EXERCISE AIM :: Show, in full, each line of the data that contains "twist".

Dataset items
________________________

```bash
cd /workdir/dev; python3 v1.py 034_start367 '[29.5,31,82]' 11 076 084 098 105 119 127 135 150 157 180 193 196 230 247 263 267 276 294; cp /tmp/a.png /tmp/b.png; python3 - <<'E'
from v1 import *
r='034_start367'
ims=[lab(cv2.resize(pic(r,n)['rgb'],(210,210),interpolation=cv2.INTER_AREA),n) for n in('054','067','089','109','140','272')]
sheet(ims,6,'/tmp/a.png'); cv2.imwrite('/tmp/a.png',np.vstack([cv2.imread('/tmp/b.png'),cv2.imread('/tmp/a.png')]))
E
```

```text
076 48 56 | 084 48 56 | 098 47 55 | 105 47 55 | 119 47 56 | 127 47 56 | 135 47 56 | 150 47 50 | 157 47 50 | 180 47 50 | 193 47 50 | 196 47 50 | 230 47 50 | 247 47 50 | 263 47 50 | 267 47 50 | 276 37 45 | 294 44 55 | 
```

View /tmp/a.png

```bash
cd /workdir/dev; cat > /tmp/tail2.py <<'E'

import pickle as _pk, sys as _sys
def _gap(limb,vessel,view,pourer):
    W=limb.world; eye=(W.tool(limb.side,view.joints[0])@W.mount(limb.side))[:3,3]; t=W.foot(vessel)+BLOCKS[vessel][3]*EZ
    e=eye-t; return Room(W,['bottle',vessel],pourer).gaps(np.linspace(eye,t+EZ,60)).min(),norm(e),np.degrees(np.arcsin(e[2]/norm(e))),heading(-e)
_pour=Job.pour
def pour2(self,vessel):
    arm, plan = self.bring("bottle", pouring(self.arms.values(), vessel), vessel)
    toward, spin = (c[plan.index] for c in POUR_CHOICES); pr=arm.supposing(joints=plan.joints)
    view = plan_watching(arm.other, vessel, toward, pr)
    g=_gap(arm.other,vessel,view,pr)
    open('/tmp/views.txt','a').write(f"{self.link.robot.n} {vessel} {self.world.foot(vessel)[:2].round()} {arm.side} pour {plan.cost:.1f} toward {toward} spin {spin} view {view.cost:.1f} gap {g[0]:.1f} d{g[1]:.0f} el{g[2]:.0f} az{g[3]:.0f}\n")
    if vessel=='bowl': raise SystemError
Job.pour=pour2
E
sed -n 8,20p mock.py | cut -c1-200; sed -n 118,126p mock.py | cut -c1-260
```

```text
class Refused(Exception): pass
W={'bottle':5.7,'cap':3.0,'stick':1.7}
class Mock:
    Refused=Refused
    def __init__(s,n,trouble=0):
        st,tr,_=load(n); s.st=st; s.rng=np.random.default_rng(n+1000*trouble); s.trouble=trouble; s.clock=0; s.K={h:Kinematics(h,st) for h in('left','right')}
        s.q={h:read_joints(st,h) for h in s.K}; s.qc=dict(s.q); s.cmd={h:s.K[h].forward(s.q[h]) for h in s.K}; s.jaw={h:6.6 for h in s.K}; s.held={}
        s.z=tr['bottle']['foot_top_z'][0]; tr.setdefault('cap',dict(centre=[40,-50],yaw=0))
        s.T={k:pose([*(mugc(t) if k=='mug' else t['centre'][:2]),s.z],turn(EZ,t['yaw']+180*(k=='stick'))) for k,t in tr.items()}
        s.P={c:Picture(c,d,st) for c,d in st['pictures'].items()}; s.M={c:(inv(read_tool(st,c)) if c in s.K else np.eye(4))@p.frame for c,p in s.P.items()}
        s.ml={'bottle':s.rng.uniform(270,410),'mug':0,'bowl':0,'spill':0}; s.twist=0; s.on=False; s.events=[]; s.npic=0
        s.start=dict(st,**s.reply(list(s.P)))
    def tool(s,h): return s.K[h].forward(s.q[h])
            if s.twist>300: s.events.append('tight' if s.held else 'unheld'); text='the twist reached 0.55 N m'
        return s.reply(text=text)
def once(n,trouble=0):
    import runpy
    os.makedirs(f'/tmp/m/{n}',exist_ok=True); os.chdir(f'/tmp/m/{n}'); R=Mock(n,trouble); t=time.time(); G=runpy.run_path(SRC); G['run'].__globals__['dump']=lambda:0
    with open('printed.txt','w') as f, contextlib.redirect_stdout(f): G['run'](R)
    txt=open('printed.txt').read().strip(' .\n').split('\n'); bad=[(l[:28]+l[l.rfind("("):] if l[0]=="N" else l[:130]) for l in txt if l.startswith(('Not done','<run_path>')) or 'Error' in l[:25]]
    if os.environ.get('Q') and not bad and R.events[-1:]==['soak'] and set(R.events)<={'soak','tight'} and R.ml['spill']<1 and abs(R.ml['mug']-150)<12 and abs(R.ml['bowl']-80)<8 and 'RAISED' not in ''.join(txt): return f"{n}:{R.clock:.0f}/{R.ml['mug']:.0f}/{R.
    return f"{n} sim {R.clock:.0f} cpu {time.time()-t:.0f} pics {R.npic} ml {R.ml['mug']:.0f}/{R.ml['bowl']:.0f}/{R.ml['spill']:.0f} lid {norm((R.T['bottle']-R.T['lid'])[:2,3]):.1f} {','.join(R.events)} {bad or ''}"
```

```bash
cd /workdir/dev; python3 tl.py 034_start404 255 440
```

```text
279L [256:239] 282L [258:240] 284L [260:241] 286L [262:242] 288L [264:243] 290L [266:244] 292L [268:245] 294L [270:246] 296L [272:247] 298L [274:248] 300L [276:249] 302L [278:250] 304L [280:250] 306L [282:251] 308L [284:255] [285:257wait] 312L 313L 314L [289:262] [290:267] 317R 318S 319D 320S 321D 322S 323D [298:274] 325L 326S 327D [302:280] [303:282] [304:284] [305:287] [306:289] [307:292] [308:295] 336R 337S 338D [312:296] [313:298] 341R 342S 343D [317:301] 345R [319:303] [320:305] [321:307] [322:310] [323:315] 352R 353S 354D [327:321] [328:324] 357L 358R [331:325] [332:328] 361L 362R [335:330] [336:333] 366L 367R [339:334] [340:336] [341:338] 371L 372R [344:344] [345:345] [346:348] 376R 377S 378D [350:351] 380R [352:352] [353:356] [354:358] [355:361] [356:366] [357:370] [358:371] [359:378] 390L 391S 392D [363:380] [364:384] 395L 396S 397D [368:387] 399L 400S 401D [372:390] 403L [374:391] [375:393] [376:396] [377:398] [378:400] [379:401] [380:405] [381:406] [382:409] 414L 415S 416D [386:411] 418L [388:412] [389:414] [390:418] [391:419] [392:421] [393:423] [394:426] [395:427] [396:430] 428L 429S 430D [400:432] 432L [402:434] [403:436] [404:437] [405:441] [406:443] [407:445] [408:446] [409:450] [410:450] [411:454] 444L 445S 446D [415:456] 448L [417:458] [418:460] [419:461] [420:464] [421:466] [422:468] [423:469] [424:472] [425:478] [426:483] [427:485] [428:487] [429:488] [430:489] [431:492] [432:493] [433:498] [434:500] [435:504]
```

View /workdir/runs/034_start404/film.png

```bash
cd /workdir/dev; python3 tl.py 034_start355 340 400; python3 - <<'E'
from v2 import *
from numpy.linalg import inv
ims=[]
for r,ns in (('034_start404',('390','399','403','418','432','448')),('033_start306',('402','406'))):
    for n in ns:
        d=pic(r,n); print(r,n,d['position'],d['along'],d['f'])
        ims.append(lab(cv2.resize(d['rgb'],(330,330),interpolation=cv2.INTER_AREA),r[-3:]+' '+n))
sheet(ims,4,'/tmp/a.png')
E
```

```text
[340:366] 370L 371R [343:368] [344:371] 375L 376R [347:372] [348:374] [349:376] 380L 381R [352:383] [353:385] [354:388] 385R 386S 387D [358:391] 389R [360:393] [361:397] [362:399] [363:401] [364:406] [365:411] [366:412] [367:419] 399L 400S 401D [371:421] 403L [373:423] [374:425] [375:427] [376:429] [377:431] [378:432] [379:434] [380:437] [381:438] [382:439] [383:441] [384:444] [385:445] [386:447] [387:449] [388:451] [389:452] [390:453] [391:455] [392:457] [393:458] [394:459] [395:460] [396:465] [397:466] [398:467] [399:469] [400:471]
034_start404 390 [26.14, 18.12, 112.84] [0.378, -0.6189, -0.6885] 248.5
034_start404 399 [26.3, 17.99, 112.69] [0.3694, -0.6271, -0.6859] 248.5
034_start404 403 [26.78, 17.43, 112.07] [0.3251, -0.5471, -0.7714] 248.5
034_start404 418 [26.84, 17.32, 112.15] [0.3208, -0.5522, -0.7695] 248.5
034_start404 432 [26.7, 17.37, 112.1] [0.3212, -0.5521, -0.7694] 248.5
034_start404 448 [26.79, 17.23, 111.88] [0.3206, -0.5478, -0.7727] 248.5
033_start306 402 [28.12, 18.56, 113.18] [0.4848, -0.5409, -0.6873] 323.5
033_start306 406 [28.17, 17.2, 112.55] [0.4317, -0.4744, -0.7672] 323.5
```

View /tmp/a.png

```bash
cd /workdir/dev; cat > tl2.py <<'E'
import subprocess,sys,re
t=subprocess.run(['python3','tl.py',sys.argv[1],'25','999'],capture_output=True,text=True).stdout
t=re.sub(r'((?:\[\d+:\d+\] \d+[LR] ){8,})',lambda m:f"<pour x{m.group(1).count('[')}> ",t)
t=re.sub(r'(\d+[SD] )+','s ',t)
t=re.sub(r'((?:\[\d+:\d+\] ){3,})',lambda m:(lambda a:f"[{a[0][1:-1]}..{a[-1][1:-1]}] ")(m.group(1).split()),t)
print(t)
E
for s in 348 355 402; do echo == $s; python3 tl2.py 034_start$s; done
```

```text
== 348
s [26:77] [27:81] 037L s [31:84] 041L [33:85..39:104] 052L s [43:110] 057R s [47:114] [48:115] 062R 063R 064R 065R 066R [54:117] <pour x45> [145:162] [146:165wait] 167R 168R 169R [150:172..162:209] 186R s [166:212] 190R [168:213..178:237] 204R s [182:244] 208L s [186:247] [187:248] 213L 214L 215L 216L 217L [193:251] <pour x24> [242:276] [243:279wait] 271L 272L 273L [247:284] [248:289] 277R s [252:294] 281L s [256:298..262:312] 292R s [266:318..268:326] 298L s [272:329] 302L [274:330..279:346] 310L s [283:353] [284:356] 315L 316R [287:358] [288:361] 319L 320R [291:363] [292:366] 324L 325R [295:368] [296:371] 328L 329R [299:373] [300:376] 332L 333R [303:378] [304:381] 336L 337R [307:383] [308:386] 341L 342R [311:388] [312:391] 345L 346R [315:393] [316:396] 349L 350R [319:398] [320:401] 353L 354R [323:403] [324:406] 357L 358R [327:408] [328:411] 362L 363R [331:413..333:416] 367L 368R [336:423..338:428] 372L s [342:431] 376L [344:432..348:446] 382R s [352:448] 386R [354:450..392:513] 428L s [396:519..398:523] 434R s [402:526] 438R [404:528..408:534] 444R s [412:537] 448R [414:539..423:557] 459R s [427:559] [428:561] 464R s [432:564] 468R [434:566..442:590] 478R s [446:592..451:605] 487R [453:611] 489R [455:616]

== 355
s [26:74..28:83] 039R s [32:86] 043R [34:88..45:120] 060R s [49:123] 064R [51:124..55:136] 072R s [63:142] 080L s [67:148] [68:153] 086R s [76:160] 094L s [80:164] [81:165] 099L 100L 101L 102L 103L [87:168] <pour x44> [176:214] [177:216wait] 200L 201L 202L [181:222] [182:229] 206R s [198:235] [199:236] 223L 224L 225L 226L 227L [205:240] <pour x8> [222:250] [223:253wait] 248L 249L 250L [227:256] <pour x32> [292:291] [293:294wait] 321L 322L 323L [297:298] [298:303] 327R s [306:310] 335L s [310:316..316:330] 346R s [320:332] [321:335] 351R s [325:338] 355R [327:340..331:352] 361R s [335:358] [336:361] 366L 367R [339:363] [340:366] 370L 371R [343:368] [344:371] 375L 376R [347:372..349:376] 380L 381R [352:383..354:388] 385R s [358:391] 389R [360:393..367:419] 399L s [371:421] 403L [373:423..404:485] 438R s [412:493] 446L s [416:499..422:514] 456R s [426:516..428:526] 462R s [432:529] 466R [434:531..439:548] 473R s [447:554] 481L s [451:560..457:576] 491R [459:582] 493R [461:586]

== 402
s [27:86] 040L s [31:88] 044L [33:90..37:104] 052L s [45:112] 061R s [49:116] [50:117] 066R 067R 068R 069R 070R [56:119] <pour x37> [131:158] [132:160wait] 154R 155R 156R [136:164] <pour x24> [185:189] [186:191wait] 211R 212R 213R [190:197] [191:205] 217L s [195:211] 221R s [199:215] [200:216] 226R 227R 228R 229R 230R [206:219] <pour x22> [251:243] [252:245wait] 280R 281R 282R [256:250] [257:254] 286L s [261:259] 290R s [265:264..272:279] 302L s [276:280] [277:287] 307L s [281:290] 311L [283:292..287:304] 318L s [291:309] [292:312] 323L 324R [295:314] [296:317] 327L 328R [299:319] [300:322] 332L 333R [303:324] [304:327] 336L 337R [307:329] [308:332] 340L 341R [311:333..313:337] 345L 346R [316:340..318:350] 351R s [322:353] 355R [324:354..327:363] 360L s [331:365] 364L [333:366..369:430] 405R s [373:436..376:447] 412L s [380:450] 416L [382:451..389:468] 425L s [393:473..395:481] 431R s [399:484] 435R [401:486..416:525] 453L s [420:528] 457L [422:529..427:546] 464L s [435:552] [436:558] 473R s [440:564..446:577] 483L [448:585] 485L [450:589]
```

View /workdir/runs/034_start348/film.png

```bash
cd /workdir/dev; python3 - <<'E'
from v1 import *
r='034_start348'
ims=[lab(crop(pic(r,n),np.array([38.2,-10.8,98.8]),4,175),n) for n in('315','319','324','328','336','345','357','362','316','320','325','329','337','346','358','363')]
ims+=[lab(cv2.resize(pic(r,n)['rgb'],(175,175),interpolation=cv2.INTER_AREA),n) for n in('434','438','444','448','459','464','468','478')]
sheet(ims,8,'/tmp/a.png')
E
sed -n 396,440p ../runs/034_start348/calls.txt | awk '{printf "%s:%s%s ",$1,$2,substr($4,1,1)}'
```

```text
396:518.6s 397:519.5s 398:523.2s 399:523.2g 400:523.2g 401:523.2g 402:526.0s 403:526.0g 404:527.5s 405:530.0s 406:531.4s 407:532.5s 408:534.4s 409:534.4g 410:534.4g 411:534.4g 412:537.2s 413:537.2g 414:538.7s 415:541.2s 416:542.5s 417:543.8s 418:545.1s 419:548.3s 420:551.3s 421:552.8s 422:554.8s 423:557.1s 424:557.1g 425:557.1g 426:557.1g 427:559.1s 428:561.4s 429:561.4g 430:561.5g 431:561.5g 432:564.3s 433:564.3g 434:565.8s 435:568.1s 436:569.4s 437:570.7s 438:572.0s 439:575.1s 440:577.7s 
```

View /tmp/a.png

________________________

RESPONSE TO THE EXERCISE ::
        s.ml={'bottle':s.rng.uniform(270,410),'mug':0,'bowl':0,'spill':0}; s.twist=0; s.on=False; s.events=[]; s.npic=0
            if s.twist>300: s.events.append('tight' if s.held else 'unheld'); text='the twist reached 0.55 N m'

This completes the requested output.